Modi's government welcomed US President Joe Biden's announcement that he would support waiving intellectual property rights for COVID-19 vaccinations – a concept India peddled more than six months ago.
Such a waiver would make vaccines more widely available, although it could take months for the World Trade Organisation to hammer out any deal.
India reaching breaking point
Modi has been widely criticised for not acting sooner to suppress the second wave, after religious festivals and political rallies drew tens of thousands of people in recent weeks and became "super spreader" events.
Several Indian states have imposed various levels of social restrictions to try to stem infections, but the federal government has resisted imposing a national lockdown.
The southern state of Kerala announced on Thursday it will impose nine days of curbs on movement from Saturday.
Government data says more than 21 million have been infected and the overall death toll stands at 230,168. Yet experts say those figures are vastly underreported.
In the office of a Hindu crematorium in Delhi, the floor and shelves were overflowing with earthen pots, plastic packets and steel containers filled with the ashes of people who have died from COVID-19.
Practising Hindus collect the ashes of the dead a few days after the funeral for immersion in a river or sea, one of the rituals that they believe lead to salvation of the soul.
"Our lockers are full.

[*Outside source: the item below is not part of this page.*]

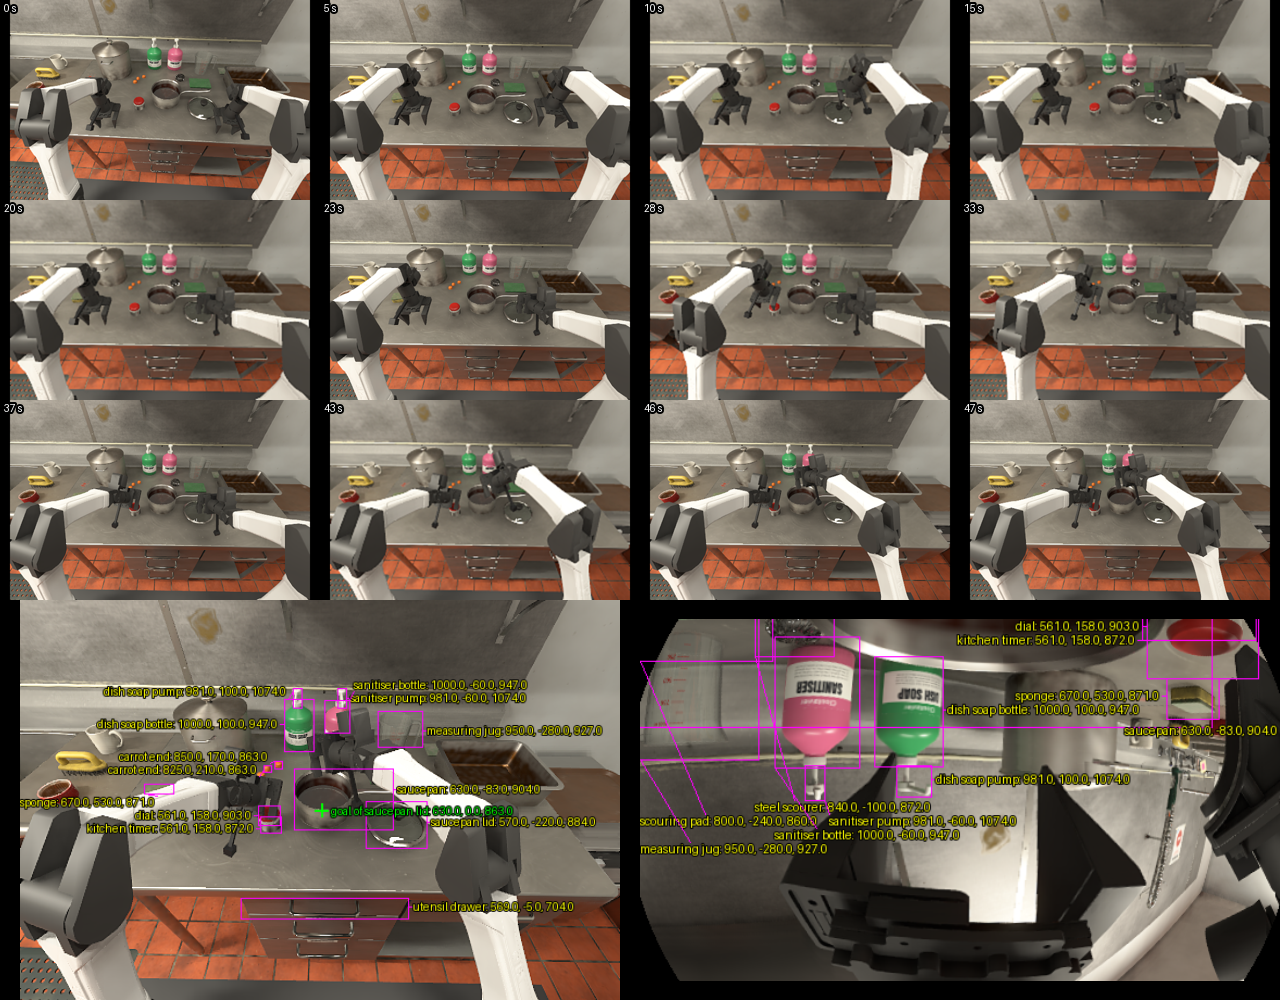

We cannot store any more ashes. We used to get around 40 COVID-19 bodies a day. We are now telling relatives to take the ashes with them on the same day," Pankaj Sharma, a manager at the crematorium, told Reuters.
With Delhi running short of ambulances, authorities have teamed up with a non-profit organisation to turn some of the city's ubiquitous three-wheeled auto rickshaws into makeshift ambulances for COVID-19 patients.